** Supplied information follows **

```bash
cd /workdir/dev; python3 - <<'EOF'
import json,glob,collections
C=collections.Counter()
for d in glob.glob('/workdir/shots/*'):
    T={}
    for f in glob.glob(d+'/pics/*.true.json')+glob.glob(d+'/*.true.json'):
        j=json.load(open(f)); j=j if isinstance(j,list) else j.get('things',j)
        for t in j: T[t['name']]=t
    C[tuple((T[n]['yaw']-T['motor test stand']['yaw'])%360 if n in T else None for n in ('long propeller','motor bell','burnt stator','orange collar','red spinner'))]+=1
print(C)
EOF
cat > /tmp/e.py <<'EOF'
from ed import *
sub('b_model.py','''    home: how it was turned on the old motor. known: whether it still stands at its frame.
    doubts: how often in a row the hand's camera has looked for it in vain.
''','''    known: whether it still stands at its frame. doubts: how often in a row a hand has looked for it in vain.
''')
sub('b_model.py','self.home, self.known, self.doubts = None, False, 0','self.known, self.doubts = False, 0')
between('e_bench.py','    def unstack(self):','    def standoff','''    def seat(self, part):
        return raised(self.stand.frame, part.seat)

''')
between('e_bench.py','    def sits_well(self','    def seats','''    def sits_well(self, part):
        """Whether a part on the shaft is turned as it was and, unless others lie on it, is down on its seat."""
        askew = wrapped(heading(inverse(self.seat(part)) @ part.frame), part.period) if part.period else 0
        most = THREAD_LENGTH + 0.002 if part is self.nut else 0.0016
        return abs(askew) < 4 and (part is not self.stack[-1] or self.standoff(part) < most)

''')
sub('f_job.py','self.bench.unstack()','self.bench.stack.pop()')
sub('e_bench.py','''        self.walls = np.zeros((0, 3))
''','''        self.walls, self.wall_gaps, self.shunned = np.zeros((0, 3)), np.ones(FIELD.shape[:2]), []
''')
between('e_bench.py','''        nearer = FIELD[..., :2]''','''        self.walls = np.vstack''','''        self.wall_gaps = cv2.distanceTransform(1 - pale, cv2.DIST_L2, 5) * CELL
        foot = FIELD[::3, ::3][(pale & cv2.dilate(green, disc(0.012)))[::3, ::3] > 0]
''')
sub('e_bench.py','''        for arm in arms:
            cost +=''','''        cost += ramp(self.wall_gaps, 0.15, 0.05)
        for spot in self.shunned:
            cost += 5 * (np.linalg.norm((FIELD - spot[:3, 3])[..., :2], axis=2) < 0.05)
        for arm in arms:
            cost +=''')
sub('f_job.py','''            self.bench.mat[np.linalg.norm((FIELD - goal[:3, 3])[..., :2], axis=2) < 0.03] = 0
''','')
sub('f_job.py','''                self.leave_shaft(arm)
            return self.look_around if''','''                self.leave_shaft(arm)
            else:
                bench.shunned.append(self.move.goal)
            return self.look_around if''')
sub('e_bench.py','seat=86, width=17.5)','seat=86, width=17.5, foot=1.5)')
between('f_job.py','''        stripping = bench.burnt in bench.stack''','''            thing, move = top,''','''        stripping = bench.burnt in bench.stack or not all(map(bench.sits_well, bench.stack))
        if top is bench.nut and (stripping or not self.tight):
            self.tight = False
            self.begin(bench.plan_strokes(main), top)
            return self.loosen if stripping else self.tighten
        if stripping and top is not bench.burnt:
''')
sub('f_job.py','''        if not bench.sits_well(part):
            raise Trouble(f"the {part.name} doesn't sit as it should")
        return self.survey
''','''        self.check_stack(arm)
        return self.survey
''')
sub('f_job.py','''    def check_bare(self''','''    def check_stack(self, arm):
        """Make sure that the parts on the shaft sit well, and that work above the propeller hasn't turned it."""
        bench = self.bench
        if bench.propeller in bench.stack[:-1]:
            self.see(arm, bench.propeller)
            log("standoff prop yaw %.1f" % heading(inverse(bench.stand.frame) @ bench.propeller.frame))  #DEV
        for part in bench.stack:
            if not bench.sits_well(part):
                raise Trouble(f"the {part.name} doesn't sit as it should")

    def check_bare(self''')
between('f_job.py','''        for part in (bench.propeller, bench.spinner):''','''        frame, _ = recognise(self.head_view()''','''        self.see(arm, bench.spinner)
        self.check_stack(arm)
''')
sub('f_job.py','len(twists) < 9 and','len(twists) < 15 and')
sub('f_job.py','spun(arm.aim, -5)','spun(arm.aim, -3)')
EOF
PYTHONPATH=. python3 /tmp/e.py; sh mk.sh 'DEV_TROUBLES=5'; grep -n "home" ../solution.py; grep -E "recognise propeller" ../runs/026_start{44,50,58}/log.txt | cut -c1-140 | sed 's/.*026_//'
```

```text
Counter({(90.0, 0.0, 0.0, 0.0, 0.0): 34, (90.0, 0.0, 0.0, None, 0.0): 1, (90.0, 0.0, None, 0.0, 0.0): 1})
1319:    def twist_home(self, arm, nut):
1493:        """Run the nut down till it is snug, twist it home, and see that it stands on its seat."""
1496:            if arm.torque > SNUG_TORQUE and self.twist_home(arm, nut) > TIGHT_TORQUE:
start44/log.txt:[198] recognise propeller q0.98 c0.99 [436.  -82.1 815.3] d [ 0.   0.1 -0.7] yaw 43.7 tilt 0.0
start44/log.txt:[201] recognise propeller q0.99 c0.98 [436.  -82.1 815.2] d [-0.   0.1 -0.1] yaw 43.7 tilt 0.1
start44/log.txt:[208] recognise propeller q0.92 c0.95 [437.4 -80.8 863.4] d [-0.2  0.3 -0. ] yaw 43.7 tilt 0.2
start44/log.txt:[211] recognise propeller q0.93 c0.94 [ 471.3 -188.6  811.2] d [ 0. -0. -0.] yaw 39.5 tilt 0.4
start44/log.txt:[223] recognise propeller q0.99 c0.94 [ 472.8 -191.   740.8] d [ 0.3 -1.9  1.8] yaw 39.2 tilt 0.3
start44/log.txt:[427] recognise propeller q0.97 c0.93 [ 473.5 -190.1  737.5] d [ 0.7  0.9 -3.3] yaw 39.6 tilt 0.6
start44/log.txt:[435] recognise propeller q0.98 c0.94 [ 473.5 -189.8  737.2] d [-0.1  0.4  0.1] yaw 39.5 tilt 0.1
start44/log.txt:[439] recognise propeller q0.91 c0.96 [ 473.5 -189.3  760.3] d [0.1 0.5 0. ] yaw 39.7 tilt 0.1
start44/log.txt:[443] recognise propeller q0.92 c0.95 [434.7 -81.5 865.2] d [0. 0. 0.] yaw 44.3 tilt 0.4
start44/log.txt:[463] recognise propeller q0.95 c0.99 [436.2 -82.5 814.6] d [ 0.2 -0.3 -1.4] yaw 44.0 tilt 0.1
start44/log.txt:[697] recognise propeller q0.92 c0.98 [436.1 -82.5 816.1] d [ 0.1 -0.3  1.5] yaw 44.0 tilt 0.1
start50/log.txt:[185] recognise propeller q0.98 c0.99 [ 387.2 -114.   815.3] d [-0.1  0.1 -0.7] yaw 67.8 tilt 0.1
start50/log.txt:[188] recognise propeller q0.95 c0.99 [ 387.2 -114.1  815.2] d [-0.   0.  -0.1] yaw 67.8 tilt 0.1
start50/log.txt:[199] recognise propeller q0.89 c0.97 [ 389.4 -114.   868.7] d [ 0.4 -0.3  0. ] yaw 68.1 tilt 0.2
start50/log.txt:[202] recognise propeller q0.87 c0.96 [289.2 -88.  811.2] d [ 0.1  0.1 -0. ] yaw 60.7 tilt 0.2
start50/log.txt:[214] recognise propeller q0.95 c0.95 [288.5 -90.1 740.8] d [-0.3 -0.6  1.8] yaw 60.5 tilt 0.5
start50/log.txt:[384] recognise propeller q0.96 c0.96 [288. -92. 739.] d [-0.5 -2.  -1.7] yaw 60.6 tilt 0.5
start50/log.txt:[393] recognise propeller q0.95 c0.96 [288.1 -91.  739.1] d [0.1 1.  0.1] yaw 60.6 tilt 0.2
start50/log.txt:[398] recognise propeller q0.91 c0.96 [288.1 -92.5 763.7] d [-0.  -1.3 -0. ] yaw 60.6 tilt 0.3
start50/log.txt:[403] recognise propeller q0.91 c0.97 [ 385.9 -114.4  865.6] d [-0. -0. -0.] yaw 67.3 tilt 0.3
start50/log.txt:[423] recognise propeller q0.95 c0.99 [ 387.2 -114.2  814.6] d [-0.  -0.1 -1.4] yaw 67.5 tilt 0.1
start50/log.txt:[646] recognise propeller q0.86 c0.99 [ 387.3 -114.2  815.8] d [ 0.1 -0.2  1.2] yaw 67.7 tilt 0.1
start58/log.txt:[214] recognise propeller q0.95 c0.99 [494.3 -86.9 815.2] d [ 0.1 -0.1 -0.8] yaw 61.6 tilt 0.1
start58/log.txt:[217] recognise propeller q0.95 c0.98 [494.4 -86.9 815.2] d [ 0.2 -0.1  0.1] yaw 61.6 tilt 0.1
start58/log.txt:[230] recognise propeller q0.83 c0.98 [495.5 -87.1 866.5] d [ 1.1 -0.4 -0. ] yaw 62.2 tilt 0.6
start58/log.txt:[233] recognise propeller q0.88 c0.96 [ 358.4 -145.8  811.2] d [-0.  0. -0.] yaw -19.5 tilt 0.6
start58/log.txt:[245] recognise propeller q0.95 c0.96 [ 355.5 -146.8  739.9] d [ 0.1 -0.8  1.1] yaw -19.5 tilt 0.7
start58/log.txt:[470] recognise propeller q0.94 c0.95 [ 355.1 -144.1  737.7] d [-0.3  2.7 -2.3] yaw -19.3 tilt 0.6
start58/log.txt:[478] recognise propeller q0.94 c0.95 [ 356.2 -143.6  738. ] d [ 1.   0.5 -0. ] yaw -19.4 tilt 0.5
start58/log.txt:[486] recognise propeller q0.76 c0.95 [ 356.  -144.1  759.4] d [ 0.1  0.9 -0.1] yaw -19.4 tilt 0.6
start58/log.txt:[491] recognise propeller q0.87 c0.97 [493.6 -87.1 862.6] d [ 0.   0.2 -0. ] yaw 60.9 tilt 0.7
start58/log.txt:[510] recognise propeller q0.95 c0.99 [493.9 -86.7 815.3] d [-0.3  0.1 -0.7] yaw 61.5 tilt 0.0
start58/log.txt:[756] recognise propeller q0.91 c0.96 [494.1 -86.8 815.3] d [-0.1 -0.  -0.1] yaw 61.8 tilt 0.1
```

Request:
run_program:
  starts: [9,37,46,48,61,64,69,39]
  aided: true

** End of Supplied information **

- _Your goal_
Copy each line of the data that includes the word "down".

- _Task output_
        """Whether a part on the shaft is turned as it was and, unless others lie on it, is down on its seat."""
1493:        """Run the nut down till it is snug, twist it home, and see that it stands on its seat."""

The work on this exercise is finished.